Reinkarnacja, czyli wiara, że Twoja dusza robi comeback jak disco polo na weselu, to hit w religiach typu hinduizm czy buddyzm. Ale czy są na to dowody, czy to tylko bajki dla dorosłych? Niektórzy wskazują na dzieciaki, które rzucają tekstami typu: "W poprzednim życiu latałem Spitfire’em i piłem whisky z Churchillem". Weźmy takiego Jamesa Leinera – mały Amerykanin, co w wieku dwóch lat zaczął opowiadać o wojnie, jakby sam w niej walczył. Sprawdzili – zgadza się z historią jakiegoś pilota, co zginął w 44’. Albo hipnoza: kładą Cię na kozetce, a Ty nagle gadasz, że byłeś szewcem w średniowieczu i śmierdziały Ci stopy. Deja vu? Talent do gry na harmonii bez lekcji? To niby też ślady po starym wcieleniu. Ale naukowcy kręcą nosem: "Autosugestia, przypadek, ściema". No i co Ty na to, dzido?
Kościół Katolicki z reinkarnacją ma jak ja z dietą – niby kusi, ale nie przejdzie. Gadają, że kiedyś, w pierwszych wiekach, chrześcijanie byli na "tak", bo Orygenes, taki filozof z brodą, pisał o duszach istniejących przed urodzeniem. Ale na Soborze w 553 r. powiedzieli mu: "Spadaj, Oryś, z tymi fanfikami". Biblia wali prosto z mostu: "Raz się zdycha, a potem sąd" (Hebrajczyków 9:27). Żadnych powtórek, żadnego "wrócę jako kot sąsiadki". Reinkarnacja nigdy nie była oficjalnie w Kościele na tapecie, ale jak ktoś za bardzo kombinował – patrz Giordano Bruno – to kończył na grillu w 1600 r. za "herezje" i gadanie o wędrówce dusz. Krótko mówiąc: Kościół woli jednorazówki niż seriale z Twoim życiem.
#### Część II: Sąd Ostateczny – strach, ogień i społeczna spinka
Skoro reinkarnacja out, to Kościół wyciągnął asa: Sąd Ostateczny.
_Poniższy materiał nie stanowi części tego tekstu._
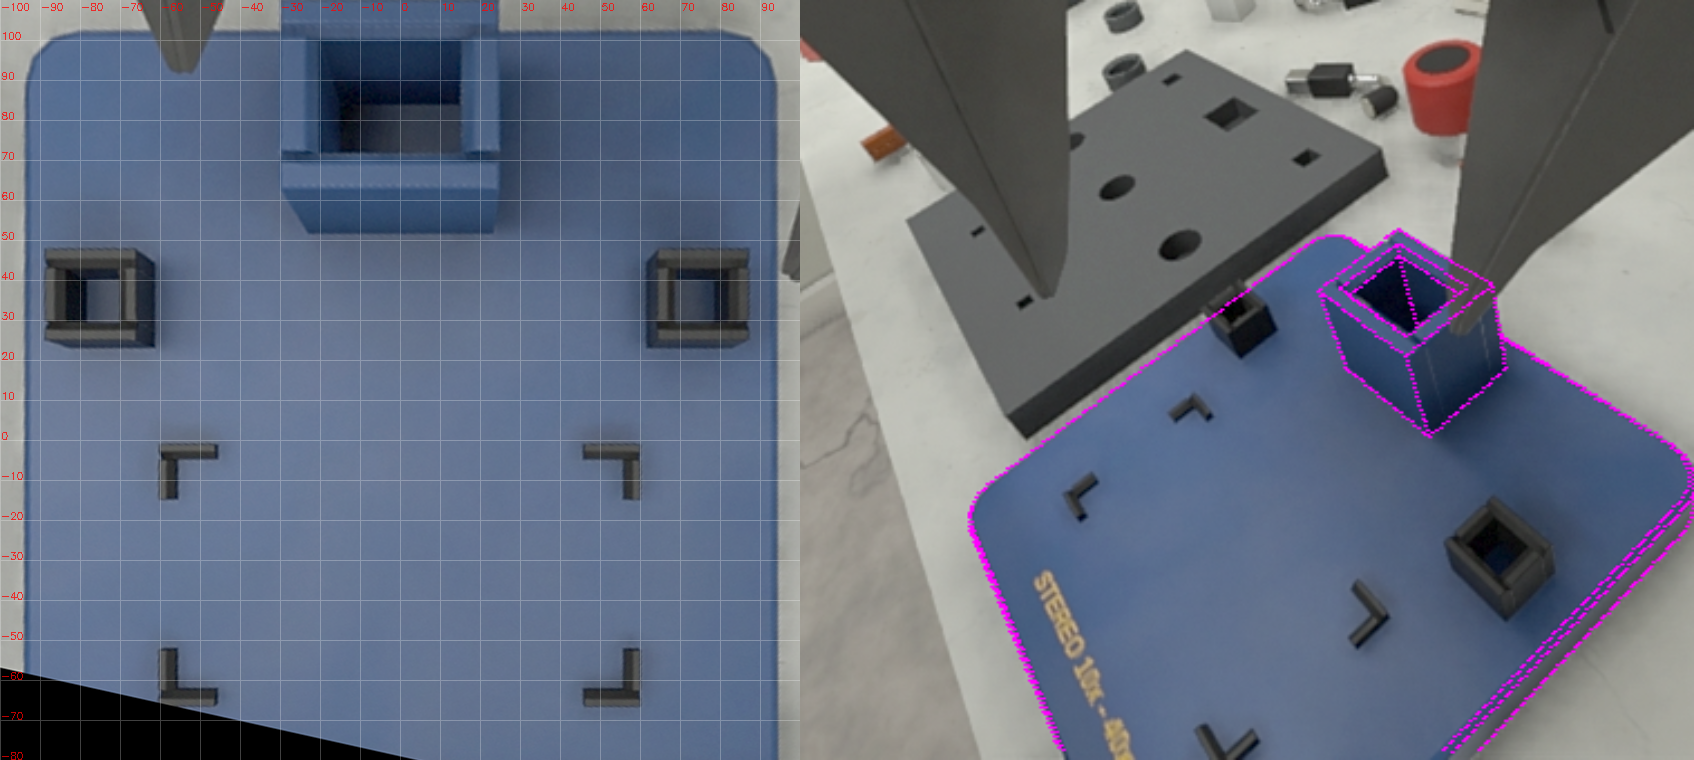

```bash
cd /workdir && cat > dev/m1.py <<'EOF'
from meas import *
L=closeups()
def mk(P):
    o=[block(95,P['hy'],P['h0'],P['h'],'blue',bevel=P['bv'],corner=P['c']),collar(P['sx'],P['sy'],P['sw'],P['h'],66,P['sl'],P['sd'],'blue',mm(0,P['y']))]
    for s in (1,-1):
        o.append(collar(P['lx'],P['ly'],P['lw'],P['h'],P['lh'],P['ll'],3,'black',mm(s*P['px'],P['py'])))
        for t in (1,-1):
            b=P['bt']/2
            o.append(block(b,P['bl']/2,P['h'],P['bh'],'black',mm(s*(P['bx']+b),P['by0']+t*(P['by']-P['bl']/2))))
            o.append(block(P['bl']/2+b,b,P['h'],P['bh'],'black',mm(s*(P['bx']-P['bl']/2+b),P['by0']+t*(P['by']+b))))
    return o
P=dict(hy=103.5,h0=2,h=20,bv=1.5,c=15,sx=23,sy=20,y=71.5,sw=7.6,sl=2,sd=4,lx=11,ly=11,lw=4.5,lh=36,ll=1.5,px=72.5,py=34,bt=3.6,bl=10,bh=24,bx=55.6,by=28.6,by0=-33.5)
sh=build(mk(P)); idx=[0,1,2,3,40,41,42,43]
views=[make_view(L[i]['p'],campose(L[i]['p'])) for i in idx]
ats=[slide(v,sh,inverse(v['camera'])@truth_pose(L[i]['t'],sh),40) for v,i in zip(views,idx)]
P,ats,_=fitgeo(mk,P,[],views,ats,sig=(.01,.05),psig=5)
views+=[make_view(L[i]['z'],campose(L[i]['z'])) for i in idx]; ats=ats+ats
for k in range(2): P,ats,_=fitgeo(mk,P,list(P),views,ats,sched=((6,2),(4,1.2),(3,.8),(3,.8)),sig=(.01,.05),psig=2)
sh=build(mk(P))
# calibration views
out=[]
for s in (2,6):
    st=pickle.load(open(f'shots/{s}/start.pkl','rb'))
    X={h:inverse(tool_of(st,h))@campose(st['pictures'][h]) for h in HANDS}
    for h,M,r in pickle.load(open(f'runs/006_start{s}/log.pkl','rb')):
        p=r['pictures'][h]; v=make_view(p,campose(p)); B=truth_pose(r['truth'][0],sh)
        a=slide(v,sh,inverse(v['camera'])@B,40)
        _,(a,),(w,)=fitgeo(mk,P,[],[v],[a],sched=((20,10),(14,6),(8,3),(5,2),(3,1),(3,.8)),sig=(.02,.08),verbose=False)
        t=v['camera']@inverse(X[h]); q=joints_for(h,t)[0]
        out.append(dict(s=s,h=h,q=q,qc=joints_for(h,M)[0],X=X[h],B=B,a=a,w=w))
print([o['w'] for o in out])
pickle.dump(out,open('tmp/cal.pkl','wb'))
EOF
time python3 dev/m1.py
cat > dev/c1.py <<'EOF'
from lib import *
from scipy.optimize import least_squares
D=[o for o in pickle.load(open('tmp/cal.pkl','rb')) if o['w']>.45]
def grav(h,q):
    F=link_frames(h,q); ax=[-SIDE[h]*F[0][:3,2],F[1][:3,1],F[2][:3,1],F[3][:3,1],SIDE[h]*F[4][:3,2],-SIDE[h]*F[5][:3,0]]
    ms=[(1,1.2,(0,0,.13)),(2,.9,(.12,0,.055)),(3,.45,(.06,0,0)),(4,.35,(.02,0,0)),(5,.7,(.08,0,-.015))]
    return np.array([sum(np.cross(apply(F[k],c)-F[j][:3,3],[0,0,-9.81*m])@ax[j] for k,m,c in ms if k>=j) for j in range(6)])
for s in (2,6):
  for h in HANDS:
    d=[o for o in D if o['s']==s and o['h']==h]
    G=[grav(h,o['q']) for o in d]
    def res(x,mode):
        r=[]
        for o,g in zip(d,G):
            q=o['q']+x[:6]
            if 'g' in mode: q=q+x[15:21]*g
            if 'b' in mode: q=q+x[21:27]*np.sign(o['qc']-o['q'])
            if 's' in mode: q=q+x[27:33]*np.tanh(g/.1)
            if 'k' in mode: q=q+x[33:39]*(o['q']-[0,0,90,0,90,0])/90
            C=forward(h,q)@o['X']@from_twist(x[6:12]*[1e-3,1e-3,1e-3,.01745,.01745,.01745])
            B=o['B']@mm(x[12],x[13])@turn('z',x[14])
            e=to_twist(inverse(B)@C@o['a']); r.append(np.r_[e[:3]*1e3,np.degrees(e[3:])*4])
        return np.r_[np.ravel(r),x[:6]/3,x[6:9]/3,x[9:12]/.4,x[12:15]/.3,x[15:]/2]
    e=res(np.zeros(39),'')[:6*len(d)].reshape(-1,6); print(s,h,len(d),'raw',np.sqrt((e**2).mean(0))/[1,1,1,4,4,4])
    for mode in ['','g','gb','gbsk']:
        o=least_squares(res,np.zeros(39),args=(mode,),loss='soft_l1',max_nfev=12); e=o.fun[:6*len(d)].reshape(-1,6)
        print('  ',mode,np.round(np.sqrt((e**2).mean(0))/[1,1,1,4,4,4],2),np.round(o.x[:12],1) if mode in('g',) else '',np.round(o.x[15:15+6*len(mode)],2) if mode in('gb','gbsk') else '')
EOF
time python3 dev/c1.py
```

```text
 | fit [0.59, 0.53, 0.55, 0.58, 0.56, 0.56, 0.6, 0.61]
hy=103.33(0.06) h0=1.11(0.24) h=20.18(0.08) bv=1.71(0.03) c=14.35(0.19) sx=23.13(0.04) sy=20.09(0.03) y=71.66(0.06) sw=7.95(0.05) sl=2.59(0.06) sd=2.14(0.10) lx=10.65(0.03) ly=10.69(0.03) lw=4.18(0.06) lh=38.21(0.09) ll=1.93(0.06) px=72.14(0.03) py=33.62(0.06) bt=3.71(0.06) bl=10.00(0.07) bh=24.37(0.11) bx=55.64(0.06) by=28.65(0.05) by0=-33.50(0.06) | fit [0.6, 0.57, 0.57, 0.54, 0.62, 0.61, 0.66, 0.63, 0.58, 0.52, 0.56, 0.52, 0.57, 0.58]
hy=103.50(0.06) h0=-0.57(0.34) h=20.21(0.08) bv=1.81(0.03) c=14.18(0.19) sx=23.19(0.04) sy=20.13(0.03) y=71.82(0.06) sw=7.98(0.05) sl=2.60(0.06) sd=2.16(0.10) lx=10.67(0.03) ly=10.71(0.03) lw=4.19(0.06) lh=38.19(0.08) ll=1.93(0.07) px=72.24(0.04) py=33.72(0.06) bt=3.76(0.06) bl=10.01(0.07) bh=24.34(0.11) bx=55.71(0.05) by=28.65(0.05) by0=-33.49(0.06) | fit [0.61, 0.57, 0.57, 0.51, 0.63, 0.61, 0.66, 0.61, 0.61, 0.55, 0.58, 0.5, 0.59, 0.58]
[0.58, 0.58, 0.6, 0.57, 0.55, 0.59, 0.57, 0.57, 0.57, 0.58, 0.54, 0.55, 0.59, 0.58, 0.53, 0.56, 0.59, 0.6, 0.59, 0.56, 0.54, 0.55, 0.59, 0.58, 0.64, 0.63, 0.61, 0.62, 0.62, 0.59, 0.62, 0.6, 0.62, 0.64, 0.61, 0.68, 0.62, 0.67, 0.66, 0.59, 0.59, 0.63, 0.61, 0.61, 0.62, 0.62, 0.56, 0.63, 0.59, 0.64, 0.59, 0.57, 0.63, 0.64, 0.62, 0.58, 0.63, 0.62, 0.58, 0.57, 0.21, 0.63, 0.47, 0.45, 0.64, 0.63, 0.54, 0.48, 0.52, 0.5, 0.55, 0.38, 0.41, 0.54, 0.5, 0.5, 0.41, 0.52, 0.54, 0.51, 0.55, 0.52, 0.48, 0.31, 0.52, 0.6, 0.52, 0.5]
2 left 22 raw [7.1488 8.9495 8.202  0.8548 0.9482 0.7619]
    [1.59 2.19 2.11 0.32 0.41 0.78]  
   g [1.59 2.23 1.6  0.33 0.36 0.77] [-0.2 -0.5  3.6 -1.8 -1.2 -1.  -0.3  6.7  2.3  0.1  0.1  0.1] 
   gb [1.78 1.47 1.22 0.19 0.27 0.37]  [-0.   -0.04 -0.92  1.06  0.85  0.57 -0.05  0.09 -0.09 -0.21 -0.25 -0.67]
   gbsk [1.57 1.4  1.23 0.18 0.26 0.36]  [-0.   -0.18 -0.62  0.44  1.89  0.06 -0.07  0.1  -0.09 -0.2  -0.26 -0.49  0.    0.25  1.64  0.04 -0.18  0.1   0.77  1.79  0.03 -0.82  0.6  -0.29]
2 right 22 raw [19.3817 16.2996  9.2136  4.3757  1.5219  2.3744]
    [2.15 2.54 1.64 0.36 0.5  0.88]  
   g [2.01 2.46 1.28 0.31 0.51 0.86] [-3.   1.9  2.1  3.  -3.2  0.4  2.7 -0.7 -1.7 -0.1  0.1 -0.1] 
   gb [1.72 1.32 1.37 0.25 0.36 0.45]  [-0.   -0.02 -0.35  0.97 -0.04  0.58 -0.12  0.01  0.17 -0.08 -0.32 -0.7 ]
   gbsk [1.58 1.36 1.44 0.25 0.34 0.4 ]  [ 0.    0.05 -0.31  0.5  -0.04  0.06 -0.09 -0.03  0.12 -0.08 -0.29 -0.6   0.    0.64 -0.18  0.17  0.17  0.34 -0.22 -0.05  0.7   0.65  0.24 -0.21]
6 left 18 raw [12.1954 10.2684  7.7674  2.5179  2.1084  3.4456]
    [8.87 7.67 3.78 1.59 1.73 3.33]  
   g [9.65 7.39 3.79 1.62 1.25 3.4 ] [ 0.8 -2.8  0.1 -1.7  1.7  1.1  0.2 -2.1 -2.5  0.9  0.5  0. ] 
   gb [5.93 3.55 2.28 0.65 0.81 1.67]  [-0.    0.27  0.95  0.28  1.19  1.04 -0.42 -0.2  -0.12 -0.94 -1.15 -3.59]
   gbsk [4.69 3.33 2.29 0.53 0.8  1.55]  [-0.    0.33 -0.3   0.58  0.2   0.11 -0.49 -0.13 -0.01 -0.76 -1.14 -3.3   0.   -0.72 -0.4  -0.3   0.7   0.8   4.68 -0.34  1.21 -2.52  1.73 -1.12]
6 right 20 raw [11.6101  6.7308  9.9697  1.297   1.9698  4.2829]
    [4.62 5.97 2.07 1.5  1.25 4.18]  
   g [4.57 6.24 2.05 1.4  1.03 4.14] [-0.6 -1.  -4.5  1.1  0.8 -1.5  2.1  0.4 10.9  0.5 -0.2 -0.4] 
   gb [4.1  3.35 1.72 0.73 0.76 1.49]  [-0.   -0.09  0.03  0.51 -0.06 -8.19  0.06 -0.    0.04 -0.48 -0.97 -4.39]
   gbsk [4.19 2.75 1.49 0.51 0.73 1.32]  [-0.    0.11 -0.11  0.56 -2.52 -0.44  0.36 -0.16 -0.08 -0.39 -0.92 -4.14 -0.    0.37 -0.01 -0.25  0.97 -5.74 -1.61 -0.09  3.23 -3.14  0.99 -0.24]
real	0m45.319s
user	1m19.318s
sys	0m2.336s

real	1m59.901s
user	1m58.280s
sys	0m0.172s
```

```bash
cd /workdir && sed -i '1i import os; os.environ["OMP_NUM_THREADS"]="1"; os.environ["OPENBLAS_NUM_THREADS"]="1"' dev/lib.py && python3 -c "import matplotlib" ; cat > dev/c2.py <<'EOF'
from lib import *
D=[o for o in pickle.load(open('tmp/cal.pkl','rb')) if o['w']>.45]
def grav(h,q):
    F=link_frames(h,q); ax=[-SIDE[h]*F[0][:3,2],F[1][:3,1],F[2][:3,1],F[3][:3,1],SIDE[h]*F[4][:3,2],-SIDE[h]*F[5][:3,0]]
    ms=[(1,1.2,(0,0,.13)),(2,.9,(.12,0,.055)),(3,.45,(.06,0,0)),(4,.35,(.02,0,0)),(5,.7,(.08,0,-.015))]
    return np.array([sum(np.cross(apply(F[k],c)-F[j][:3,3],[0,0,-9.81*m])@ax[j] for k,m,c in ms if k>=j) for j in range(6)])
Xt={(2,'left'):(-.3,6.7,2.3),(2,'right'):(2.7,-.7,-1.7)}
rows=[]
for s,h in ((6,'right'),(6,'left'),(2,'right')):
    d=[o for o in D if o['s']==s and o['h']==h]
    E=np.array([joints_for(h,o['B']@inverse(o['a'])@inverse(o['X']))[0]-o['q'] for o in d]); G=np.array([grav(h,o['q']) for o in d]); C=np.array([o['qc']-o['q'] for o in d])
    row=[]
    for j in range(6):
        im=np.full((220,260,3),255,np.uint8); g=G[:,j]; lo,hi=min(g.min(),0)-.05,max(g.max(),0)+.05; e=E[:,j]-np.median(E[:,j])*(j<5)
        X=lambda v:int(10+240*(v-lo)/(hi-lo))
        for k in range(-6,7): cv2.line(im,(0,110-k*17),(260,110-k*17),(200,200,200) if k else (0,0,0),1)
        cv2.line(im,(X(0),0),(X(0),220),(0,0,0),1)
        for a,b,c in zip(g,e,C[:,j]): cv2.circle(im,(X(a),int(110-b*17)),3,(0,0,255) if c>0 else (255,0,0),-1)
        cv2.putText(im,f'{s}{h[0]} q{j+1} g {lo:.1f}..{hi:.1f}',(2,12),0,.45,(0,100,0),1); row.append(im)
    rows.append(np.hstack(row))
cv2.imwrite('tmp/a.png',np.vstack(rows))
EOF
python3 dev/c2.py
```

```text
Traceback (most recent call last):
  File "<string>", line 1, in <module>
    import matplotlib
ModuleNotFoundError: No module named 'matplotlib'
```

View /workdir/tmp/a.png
Wyobraź sobie: Jezus wraca w glorii, a Ty stoisz w kolejce jak na Black Friday, tylko zamiast zniżek dostajesz bilet do nieba albo na smażalnię w piekle. Kazania o diable z widłami, obrazy jak z horroru i średniowieczne opowieści o końcu świata – to wszystko po to, żebyś się zesrał ze strachu i biegł na spowiedź. Szef Kościoła wiedział, co robi: w średniowieczu, jak życie było krótkie jak bateria w ajfonie, strach przed piekłem trzymał ludzi w ryzach. "Nie kradnij, nie zdradzaj, bo inaczej wieczny kebab z Ciebie zrobią" – i działało.
Społeczeństwo łykało to jak pelikan śledzia. Z jednej strony – moralność na propsie, bo kto chciałby smażyć się za to, że podpierdzielił sąsiadowi krowę? Z drugiej – masakra dla psyche. Ludzie żyli w stresie, jakby co chwilę miał być Ragnarek. W średniowieczu każda zaraza czy wojna to był znak, że "już po nas". Nawet teraz Katechizm straszy "wiecznym oddaleniem od Boga" (KKK 1035), choć dzisiaj bardziej boimy się braku Wi-Fi niż piekła. Ale w kościołach na wsiach wciąż słychać: "Grzeszniku, szykuj się na sąd!".
Efekt? Jedni się spinają i chodzą jak na szpilkach, drudzy udają świętych, a w głowie planują melanż. Strach przed sądem trzymał feudalny porządek – feudalny chłop słuchał księdza, bo myślał, że inaczej diabeł zrobi mu z dupy popcorn. Dziś to słabnie, bo nauka i Netflix robią swoje, ale w głowach niektórych wciąż siedzi: "A co, jak jednak będzie rozprawa?". Krytycy gadają, że to paraliżuje – zamiast żyć, człowiek klęczy i przeprasza za to, że zjadł mięso w piątek. Zwolennicy? "Daje kopa, żeby być spoko ziomem". I tak to leci, dzido – Kościół straszy, a my się śmiejemy albo trzęsiemy portkami.